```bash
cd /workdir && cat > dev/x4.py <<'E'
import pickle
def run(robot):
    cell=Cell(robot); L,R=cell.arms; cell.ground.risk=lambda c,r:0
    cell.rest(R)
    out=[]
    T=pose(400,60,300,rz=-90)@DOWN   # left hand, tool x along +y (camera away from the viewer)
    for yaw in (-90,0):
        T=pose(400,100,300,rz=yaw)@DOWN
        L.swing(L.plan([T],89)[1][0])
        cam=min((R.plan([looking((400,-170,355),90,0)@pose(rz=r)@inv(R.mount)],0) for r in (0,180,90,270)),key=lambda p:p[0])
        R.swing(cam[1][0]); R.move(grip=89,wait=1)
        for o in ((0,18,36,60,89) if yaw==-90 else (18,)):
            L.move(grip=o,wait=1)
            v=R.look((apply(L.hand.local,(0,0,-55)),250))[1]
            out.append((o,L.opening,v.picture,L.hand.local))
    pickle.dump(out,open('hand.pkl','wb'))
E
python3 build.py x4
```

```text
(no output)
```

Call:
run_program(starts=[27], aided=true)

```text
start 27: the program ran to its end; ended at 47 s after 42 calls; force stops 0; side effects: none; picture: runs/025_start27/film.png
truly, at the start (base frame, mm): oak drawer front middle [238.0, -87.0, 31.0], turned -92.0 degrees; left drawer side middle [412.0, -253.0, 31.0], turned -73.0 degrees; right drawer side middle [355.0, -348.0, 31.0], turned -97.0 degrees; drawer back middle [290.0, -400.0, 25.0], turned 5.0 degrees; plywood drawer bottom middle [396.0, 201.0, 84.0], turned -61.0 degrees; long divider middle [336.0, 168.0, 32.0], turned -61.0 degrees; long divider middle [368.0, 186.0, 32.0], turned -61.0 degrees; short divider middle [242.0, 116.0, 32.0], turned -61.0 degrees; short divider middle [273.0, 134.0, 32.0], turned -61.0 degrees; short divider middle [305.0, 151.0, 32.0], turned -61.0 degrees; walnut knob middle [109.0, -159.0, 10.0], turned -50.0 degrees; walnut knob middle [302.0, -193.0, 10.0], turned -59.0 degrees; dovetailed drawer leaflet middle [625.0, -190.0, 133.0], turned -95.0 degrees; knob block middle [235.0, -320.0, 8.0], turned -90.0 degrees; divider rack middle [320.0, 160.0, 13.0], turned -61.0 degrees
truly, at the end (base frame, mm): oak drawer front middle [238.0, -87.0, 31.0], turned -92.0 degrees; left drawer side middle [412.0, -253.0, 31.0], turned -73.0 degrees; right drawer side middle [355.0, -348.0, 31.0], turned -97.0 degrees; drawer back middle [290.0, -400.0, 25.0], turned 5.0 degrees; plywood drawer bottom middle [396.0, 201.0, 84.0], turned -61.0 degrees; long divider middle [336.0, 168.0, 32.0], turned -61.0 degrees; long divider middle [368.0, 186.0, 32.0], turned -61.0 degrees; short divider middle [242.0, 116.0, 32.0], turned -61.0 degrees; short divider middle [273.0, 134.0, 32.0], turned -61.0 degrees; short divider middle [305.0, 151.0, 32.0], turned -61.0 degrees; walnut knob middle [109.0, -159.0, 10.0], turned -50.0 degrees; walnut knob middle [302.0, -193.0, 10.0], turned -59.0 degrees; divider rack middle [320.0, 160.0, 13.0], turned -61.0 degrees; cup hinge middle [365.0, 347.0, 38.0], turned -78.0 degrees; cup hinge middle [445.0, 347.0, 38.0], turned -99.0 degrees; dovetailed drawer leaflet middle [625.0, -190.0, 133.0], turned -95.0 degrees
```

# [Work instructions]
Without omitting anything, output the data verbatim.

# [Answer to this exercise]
```bash
cd /workdir && cat > dev/x4.py <<'E'
import pickle
def run(robot):
    cell=Cell(robot); L,R=cell.arms; cell.ground.risk=lambda c,r:0
    cell.rest(R)
    out=[]
    T=pose(400,60,300,rz=-90)@DOWN   # left hand, tool x along +y (camera away from the viewer)
    for yaw in (-90,0):
        T=pose(400,100,300,rz=yaw)@DOWN
        L.swing(L.plan([T],89)[1][0])
        cam=min((R.plan([looking((400,-170,355),90,0)@pose(rz=r)@inv(R.mount)],0) for r in (0,180,90,270)),key=lambda p:p[0])
        R.swing(cam[1][0]); R.move(grip=89,wait=1)
        for o in ((0,18,36,60,89) if yaw==-90 else (18,)):
            L.move(grip=o,wait=1)
            v=R.look((apply(L.hand.local,(0,0,-55)),250))[1]
            out.append((o,L.opening,v.picture,L.hand.local))
    pickle.dump(out,open('hand.pkl','wb'))
E
python3 build.py x4
```

```text
(no output)
```

Call:
run_program(starts=[27], aided=true)

```text
start 27: the program ran to its end; ended at 47 s after 42 calls; force stops 0; side effects: none; picture: runs/025_start27/film.png
truly, at the start (base frame, mm): oak drawer front middle [238.0, -87.0, 31.0], turned -92.0 degrees; left drawer side middle [412.0, -253.0, 31.0], turned -73.0 degrees; right drawer side middle [355.0, -348.0, 31.0], turned -97.0 degrees; drawer back middle [290.0, -400.0, 25.0], turned 5.0 degrees; plywood drawer bottom middle [396.0, 201.0, 84.0], turned -61.0 degrees; long divider middle [336.0, 168.0, 32.0], turned -61.0 degrees; long divider middle [368.0, 186.0, 32.0], turned -61.0 degrees; short divider middle [242.0, 116.0, 32.0], turned -61.0 degrees; short divider middle [273.0, 134.0, 32.0], turned -61.0 degrees; short divider middle [305.0, 151.0, 32.0], turned -61.0 degrees; walnut knob middle [109.0, -159.0, 10.0], turned -50.0 degrees; walnut knob middle [302.0, -193.0, 10.0], turned -59.0 degrees; dovetailed drawer leaflet middle [625.0, -190.0, 133.0], turned -95.0 degrees; knob block middle [235.0, -320.0, 8.0], turned -90.0 degrees; divider rack middle [320.0, 160.0, 13.0], turned -61.0 degrees
truly, at the end (base frame, mm): oak drawer front middle [238.0, -87.0, 31.0], turned -92.0 degrees; left drawer side middle [412.0, -253.0, 31.0], turned -73.0 degrees; right drawer side middle [355.0, -348.0, 31.0], turned -97.0 degrees; drawer back middle [290.0, -400.0, 25.0], turned 5.0 degrees; plywood drawer bottom middle [396.0, 201.0, 84.0], turned -61.0 degrees; long divider middle [336.0, 168.0, 32.0], turned -61.0 degrees; long divider middle [368.0, 186.0, 32.0], turned -61.0 degrees; short divider middle [242.0, 116.0, 32.0], turned -61.0 degrees; short divider middle [273.0, 134.0, 32.0], turned -61.0 degrees; short divider middle [305.0, 151.0, 32.0], turned -61.0 degrees; walnut knob middle [109.0, -159.0, 10.0], turned -50.0 degrees; walnut knob middle [302.0, -193.0, 10.0], turned -59.0 degrees; divider rack middle [320.0, 160.0, 13.0], turned -61.0 degrees; cup hinge middle [365.0, 347.0, 38.0], turned -78.0 degrees; cup hinge middle [445.0, 347.0, 38.0], turned -99.0 degrees; dovetailed drawer leaflet middle [625.0, -190.0, 133.0], turned -95.0 degrees
```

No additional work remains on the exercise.